Mis pininos fueron con unos amigos que me llamaron para ver si les podía apoyar con una representación que estaban tomando de una compañía que hacía igualación de color por computadora y que tenía aplicaciones en la industria textil, en impresión general. Era una aplicación interesante de software que se podía comprar y en algún momento incluso empezamos a desarrollar los algoritmos, pero la idea no prosperó.

Fue mi primer contacto con las computadoras personales. Simultáneamente comencé la distribución de PC, siempre con la intención de hacer algo directamente: de ensamble, de fabricación.

Después, por azares del destino, nos reunimos tres personas que no nos conocíamos, a través de Acer, que acababa de romper con la empresa Printaform que había sido su proveedor de tecnología.

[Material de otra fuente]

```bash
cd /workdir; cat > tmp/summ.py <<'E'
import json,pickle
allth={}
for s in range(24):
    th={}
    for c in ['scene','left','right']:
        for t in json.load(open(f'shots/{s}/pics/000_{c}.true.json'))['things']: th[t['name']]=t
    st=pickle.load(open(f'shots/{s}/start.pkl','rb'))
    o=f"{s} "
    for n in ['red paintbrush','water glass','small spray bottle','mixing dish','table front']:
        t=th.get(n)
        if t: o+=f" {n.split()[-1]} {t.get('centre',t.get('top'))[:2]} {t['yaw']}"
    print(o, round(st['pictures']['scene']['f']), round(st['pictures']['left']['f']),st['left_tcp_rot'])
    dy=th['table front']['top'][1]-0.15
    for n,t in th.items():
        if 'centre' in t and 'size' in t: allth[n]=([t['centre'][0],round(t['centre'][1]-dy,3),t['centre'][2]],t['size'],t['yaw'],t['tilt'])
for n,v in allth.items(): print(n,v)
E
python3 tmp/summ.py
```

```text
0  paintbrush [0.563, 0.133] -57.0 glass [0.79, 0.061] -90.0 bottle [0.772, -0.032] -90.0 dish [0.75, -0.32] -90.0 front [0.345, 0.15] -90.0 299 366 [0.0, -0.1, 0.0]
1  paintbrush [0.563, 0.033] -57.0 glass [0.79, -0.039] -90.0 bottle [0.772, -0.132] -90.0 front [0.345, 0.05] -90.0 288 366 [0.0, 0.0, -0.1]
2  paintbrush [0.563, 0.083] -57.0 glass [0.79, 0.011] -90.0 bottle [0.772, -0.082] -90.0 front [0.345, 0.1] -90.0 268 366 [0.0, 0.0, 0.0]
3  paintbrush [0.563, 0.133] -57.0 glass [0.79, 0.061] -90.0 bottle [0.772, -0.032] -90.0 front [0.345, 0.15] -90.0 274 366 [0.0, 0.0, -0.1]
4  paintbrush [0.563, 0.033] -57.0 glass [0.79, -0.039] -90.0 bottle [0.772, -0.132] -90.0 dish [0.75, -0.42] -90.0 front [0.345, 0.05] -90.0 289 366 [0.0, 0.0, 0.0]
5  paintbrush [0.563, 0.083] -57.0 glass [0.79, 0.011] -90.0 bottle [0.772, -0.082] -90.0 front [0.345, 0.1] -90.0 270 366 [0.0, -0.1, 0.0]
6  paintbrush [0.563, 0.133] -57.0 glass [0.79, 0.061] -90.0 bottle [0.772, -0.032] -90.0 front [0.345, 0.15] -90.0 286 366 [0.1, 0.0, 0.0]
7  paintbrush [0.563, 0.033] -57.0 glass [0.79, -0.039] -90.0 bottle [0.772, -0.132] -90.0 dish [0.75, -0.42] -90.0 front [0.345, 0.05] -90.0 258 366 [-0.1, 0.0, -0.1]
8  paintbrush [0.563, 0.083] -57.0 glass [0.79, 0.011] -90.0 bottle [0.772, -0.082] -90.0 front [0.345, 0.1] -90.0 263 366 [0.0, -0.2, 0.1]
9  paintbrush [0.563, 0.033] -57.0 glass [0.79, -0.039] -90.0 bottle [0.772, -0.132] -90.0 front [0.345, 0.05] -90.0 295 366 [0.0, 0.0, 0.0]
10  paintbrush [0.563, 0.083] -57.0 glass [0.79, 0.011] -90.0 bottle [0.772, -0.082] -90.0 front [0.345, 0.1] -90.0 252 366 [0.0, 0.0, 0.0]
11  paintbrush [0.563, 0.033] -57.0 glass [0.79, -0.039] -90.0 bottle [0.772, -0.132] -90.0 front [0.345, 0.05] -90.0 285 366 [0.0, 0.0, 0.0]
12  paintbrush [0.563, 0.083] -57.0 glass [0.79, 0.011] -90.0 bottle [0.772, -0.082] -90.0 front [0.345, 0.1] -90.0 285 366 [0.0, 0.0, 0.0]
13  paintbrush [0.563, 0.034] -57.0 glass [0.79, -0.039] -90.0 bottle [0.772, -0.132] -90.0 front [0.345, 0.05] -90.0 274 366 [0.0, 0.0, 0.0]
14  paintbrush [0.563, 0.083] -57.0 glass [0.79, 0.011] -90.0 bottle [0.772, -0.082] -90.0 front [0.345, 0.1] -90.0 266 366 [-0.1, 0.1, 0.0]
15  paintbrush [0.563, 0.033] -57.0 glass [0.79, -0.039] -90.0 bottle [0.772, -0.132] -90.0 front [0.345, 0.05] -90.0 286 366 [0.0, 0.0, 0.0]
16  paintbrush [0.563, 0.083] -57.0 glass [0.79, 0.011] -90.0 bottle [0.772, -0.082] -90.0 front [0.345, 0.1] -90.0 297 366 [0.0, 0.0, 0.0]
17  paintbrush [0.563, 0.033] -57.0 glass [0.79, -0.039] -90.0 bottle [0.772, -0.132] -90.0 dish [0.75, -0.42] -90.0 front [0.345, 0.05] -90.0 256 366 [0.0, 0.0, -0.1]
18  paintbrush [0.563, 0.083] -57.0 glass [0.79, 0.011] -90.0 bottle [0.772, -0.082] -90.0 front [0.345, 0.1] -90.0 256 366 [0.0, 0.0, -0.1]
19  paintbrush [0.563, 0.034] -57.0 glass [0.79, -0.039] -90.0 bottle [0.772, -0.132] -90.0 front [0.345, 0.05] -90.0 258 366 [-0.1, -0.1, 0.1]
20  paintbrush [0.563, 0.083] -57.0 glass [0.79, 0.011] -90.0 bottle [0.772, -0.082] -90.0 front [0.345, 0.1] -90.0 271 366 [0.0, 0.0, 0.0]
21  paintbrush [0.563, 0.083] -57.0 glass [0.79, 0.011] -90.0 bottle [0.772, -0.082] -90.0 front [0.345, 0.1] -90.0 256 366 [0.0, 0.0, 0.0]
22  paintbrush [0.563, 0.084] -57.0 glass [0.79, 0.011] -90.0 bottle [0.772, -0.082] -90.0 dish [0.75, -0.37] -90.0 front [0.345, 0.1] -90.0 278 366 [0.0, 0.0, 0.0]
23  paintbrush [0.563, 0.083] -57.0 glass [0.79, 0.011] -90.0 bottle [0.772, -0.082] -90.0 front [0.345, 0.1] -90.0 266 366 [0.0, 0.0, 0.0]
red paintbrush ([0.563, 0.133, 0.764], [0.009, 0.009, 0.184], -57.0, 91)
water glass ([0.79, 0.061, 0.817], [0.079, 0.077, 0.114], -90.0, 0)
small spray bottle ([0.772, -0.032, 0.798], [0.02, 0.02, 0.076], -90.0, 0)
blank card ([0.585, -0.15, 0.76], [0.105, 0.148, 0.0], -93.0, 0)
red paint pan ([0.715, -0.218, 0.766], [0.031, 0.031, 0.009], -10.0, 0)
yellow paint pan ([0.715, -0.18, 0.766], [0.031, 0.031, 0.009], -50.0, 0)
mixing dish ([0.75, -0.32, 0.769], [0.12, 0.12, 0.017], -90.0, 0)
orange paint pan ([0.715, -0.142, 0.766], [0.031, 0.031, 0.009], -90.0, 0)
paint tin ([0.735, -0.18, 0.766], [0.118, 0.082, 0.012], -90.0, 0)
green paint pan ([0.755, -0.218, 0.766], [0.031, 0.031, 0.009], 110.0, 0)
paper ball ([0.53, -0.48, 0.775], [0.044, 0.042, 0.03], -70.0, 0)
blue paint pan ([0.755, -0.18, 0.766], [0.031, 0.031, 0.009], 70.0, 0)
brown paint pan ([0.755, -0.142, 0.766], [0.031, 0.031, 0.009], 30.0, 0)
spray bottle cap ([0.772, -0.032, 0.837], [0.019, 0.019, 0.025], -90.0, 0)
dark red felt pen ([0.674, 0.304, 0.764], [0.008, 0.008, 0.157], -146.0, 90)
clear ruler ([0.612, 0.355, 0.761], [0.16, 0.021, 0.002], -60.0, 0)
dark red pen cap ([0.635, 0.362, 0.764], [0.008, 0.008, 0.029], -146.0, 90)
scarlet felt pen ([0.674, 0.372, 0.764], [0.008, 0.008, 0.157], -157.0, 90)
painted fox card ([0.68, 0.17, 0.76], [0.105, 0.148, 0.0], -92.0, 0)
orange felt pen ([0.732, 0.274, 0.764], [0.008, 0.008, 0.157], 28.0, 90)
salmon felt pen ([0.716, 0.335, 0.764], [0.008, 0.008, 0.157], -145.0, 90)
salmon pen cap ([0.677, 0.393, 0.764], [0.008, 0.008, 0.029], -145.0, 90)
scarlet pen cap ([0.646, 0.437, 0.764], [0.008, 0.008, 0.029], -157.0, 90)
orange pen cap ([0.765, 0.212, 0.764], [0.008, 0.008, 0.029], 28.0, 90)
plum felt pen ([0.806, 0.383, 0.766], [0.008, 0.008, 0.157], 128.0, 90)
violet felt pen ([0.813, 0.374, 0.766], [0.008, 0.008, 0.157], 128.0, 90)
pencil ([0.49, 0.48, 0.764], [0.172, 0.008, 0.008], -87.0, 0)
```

—¿Las máquinas Printaform eran de tecnología Acer?
Efectivamente, pero su marca no figuraba. Acer quería salir al mercado con su nombre y estaban buscando a alguien en México y así llegaron con nosotros, que probablemente en ese momento no éramos los más indicados pues la empresa era pequeña, pero les presentamos un plan de negocios que les gustó, era 1989. Ya había estado algunos años en la distribución de equipo y ya me había separado de la Universidad.

Nos fuimos a Taiwán a firmar el contrato de distribución con Acer y nos echamos un compromiso de cierta cantidad de equipos por año.

En ese momento todavía estaba cerrado el mercado de PC, así que nos asociamos con una empresa que tenía programas para que nos hiciera la fabricación del software y arrancamos. Para 1992 ya teníamos el primer lugar de participación del mercado mexicano. Habíamos entrado en un momento coyuntural que nos permitió posicionarnos y afortunadamente las cosas siguieron por buen camino.

Después nos aliamos con unos taiwaneses, ellos participaron con nosotros con un procentaje en la compañía. En 1995 tomamos la región latinoamericana. En 1996 Acer fue la primera firma de este tipo de tecnología en electrónica que salía a la bolsa de valores de México.